Superbonus e cessione del credito: modifiche penalizzano le fasce deboli

di Gianluca Oreto - 02/04/2023

Sia chiaro, se c'è qualcosa che è necessario ammettere in partenza è l'assoluta negligenza del legislatore che ha messo a punto gli articoli 119 e 121 del Decreto Legge n. 34/2020 (Decreto Rilancio). Superbonus e cessione del credito sono due misure che scontano parecchie problematiche di applicazione iniziali, importanti errori di prospettiva e modifiche in corsa che ne hanno fatto esplodere l'utilizzo senza tenere in considerazione le conseguenze.

Il binomio Superbonus - cessione del credito

Senza nulla togliere alle valutazioni più o meno soggettive che importanti organizzazioni hanno pubblicato sugli effetti del Superbonus, senza volere entrare nel merito di alcune scelte e dichiarazioni politiche e senza volere evidenziare alcuni evitabili errori "tecnici", un aspetto va inevitabilmente evidenziato: il binomio superbonus-cessione ha consentito per la prima volta l'utilizzo di importanti misure fiscali e il miglioramento degli edifici a soggetti che mai avrebbero potuto permettersi questi interventi.

L'idea di base del meccanismo di cessione del credito era proprio quello di consentire ai soggetti privi della capacità economica (denaro disponibile) e della capienza fiscale (tasse annuali) di avviare interventi economicamente importanti. E così è stato almeno fino a quando non sono state prese alcune decisioni tra cui:

  • modificare in corsa (e retroattivamente per i contratti in corso) il meccanismo di cessione del credito - a partire dal D.L. n. 4/2022 (Decreto Sostegni-ter);
  • limitare l'utilizzo del superbonus 90% ai soggetti con un reddito di riferimento inferiore a 15.000 euro - disposizione prevista dal D.L. n. 176/2022 (Decreto Aiuti-quater);
  • bloccare il meccanismo di cessione del credito - prevista dal D.L. n. 11/2023 (Decreto blocca cessioni) in corso di conversione in legge.
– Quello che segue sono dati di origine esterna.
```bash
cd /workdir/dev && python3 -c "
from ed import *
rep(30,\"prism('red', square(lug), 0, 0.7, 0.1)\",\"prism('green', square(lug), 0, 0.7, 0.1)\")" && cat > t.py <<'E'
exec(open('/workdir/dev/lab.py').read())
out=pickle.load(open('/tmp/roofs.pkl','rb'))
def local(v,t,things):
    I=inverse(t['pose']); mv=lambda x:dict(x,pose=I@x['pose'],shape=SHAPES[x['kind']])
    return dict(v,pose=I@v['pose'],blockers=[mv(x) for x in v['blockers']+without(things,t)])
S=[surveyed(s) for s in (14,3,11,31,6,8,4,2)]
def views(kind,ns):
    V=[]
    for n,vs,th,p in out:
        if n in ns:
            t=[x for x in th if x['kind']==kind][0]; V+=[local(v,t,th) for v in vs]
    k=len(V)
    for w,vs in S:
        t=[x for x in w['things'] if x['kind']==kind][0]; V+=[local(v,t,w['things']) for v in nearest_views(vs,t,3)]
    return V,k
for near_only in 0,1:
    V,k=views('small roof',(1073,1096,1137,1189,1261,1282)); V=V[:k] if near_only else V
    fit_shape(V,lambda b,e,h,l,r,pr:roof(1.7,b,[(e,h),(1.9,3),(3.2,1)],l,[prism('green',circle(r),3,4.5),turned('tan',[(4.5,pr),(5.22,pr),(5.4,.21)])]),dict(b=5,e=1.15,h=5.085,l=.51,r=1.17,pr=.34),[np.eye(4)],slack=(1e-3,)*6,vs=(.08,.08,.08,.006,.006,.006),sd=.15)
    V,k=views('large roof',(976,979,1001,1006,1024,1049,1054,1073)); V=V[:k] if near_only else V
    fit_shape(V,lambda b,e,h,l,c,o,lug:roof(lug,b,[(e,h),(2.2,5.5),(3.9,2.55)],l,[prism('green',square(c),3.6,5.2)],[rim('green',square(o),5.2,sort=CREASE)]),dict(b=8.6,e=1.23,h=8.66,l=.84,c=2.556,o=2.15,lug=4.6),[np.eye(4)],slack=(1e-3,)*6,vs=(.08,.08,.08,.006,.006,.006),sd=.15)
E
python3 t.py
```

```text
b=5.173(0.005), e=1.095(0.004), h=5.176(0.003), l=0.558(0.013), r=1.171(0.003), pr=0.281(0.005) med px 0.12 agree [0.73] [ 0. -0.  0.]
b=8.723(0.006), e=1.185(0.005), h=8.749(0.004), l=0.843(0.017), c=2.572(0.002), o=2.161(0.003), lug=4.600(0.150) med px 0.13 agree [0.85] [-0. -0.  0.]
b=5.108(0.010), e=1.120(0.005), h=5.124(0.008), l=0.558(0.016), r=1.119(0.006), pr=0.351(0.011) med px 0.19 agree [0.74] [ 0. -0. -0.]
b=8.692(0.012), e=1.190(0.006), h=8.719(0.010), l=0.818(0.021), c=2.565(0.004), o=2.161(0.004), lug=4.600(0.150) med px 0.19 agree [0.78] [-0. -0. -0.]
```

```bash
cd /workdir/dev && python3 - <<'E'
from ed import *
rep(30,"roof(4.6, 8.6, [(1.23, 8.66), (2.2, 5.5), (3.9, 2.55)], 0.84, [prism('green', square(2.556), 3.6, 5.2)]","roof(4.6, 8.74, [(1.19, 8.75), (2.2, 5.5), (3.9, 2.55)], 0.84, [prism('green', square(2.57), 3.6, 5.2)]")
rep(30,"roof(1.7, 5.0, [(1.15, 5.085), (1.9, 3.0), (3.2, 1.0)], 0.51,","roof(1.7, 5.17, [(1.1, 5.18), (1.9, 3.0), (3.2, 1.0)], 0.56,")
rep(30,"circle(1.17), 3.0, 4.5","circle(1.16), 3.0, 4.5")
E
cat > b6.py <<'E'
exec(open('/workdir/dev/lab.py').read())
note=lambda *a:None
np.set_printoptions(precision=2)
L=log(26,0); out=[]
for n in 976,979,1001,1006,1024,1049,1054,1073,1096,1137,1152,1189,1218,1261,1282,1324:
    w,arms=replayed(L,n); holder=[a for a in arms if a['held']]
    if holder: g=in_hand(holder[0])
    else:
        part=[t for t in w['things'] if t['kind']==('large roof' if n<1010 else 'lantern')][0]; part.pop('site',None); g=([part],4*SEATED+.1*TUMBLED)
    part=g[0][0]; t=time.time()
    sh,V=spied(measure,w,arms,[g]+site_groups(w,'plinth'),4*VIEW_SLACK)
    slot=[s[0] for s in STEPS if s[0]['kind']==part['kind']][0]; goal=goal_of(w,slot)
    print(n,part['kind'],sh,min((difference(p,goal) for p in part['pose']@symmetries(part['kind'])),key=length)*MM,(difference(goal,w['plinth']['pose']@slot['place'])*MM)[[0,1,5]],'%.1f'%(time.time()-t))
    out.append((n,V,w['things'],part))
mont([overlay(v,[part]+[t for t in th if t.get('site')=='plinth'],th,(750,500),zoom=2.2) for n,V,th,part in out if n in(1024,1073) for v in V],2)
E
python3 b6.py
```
Gli effetti del blocco della cessione

Aver eliminato il meccanismo di cessione avrà come principali effetti:

  • l'impossibilità di utilizzare il superbonus 90% sulle unifamiliari nel 2023, considerato che per chi ha un reddito di riferimento inferiore a 15.000 euro è impossibile riuscire anche ad avere la capienza economica necessaria;
  • le difficoltà dei condomini che, anche con un'aliquota del 90%, difficilmente riusciranno a mettere d'accordo tutti i partecipanti che dovranno contestualmente avere la liquidità necessaria e la capienza economica per l'utilizzo della detrazione in dichiarazione dei redditi.

Sostanzialmente, con tutte le pecche ed errori, il Superbonus, che per gli anni 2023, 2024 e 2025 potrà ancora essere utilizzato nella misura rispettivamente del 90%, 70% e 65%, si è trasformata in una misura fiscale accessibile solo ai ricchi.

Siamo in attesa di conoscere il progetto di "riordino e armonizzazione degli incentivi destinati alla riqualificazione, alla messa in sicurezza e all’efficientamento energetico degli immobili pubblici e privati" promosso in campagna elettorale da Fratelli d'Italia ma di cui ancora non si conosce alcun dettaglio.